La cucina del Risorto

By L'Apostolo

Del Risorto, non del Risotto, e neanche del Risolto. Proprio la sua, del Risorto, e se sapeva camminare sulle acque, ridare la vista i ciechi e resuscitare i morti figuriamoci se quel Santo uomo non sapeva cucinare. A dircelo stamattina all'orario delle Lodi in Convento un Sacerdote è venuto a noi in video con un impeccabile completo scuro di convenienza, e dagli schermi di Rai Uno ha introdotto un argomento pieno di contenuti finalmente concreti.

Secondo il Vangelo, Gesù amava stare a tavola con la gente. Era anche capace di far da mangiare: infatti si presentava come il «buon pastore», colui che dà il «pasto buono». Cosa ci insegna questa caratteristica (quasi ignorata) del Figlio di Dio? Un fatto molto concreto: cucinare non significa soltanto dare del cibo, ma soprattutto prendersi cura di ciascuno secondo i suoi bisogni.Ecco una «chef-teologia» dal sapore delicato, che nutre in profondità quanti hanno fame di senso e di vita.«Lievito e farina, ortaggi e agnello, pesce alla brace, il sale nella pasta...?Gesù sapeva cucinare. Anche in questo era (il) Maestro.»

La Cucina del Risorto è in libreria, andatelo a comprare, costa l'elemosina di cinque euro. Oggi troverete anche la nuova Guida dei Ristoranti de L'Espresso 2015, che costa invece 19 euro e 60 centesimi.

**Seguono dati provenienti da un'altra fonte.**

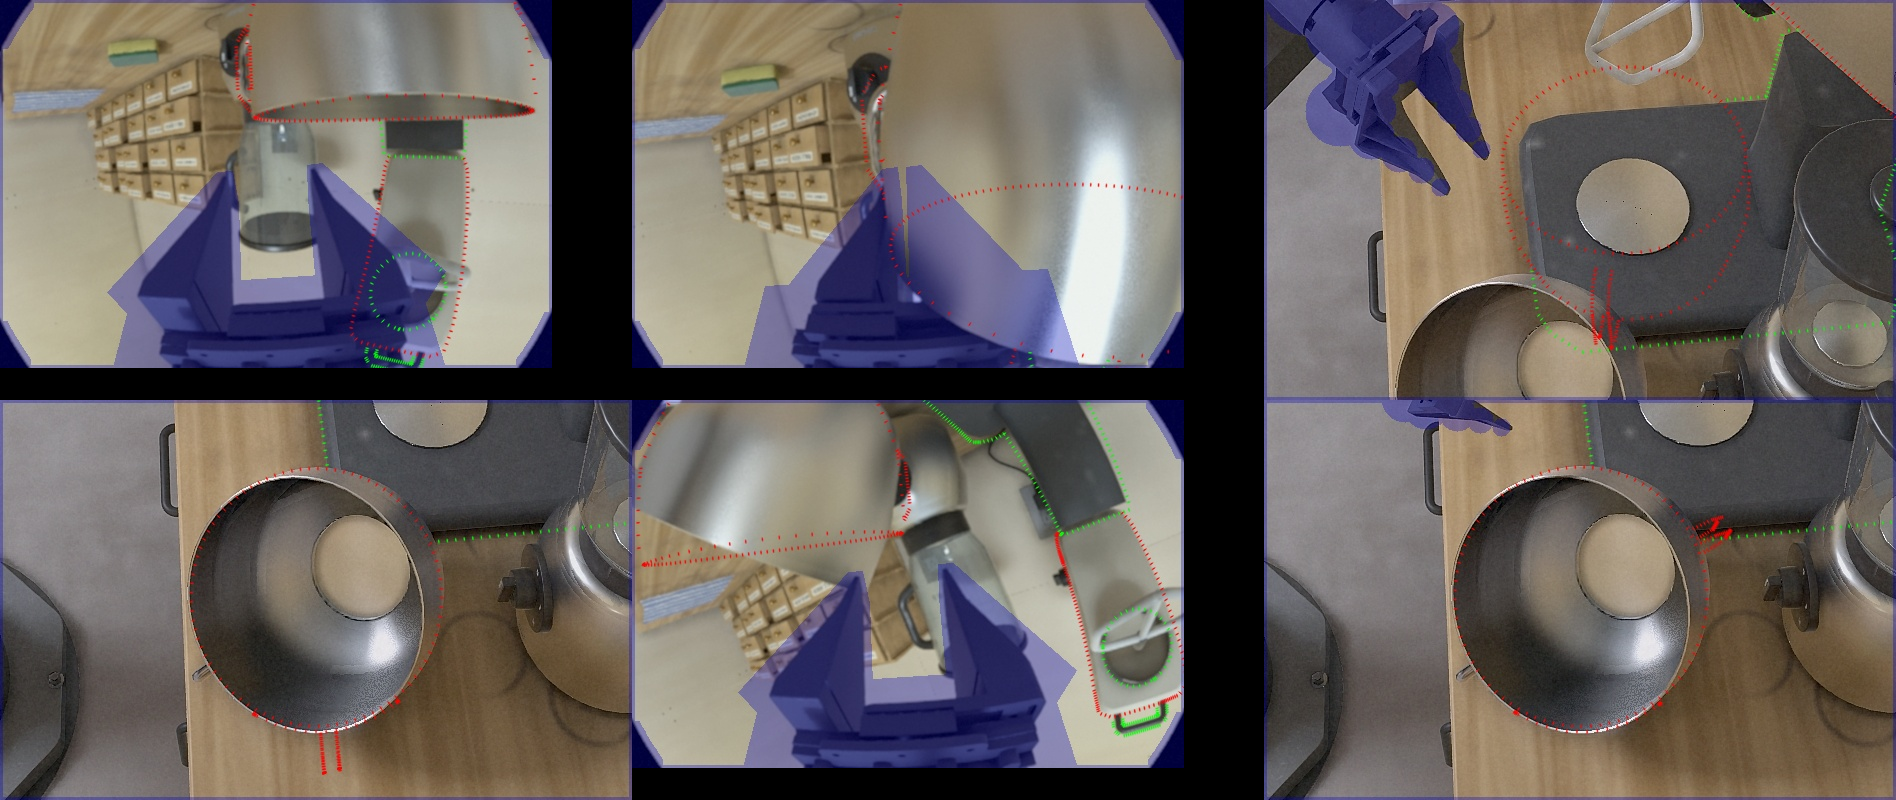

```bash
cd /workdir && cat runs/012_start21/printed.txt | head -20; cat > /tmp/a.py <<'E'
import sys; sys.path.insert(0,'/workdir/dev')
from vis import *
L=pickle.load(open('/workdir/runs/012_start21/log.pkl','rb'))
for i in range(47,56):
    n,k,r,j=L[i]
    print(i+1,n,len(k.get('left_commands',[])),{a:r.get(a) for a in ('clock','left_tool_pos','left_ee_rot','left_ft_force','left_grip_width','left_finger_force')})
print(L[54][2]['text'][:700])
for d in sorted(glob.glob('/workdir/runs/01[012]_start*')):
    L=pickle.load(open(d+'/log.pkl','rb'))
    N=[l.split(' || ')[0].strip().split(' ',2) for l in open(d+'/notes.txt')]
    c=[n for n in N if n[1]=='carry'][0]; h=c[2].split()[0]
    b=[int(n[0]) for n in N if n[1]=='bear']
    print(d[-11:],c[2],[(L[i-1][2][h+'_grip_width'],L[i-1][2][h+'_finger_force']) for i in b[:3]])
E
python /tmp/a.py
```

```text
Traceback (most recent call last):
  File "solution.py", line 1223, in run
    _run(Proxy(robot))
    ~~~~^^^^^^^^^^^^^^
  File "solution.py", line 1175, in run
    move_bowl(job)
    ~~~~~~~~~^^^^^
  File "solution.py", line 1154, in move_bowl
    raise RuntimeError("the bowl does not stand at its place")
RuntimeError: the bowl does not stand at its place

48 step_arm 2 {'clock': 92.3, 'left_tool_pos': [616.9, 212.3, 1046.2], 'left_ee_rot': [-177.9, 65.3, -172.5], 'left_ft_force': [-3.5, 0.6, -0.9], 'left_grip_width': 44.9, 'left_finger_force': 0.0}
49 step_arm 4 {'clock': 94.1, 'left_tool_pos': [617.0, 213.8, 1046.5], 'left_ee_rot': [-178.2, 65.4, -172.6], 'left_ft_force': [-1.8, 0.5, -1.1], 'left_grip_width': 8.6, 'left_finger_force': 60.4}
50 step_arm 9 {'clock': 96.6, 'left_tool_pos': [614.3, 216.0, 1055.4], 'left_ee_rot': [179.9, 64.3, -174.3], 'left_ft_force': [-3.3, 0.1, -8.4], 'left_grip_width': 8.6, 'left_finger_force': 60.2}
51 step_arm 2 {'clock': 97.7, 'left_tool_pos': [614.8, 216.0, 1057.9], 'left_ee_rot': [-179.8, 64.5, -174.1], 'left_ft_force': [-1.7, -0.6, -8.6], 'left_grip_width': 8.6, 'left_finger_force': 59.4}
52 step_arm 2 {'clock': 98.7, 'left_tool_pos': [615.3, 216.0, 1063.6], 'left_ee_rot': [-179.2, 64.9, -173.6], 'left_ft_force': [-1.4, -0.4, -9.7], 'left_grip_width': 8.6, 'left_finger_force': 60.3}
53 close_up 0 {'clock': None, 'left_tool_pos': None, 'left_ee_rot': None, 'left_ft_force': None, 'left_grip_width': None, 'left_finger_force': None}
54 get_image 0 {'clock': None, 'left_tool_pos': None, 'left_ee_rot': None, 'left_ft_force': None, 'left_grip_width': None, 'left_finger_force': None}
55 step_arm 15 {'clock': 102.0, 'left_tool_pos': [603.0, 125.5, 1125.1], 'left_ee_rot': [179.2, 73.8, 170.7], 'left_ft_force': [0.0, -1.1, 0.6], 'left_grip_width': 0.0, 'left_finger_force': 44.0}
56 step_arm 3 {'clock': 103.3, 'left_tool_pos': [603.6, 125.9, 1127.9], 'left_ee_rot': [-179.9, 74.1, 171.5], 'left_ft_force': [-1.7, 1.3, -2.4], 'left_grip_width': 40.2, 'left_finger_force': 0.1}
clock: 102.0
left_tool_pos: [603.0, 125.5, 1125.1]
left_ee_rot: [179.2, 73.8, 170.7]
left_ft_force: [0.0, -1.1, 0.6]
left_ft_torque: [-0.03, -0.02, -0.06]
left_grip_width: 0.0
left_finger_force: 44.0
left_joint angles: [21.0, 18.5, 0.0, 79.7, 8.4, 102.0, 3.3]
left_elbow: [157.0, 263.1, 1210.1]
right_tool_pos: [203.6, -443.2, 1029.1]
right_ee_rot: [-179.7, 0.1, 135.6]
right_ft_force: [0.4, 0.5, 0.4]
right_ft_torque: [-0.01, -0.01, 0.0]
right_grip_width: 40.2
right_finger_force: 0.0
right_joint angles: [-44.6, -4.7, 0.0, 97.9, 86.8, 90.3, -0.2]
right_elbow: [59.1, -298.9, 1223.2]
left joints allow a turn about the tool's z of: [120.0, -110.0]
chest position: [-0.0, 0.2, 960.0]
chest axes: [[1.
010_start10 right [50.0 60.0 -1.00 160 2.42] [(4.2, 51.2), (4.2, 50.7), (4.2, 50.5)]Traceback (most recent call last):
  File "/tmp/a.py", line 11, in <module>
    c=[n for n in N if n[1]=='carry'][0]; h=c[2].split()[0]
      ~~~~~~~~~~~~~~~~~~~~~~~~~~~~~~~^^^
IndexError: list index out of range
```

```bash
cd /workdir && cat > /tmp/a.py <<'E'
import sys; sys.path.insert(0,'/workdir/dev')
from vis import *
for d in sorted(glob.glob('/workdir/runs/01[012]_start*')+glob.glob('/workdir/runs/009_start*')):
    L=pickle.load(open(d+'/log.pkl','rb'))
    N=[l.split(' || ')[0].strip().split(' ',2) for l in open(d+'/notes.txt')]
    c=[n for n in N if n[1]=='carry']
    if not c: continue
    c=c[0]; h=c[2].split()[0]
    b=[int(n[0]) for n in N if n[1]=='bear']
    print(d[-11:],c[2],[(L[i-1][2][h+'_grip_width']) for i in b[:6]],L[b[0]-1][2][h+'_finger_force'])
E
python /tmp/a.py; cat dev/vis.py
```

Fate questo in memoria della buona cucina.

L'Apostolo

mercoledì 8 ottobre 2014

Non c'è pace tra gli ulivi


By L’Apostolo

Il terreno è dritto.
Son le piante storte

L'uomo vedeva che la gente era piena di peccato, 
che i vizi aumentavano nelle anime non spurgate, 
che le usanze buone erano state dimenticate.
L’Insegnamento delle Leggi Divine era stato obliato,
 ché persino era stata persa la conoscenza della sostanza delle Sacre Scritture.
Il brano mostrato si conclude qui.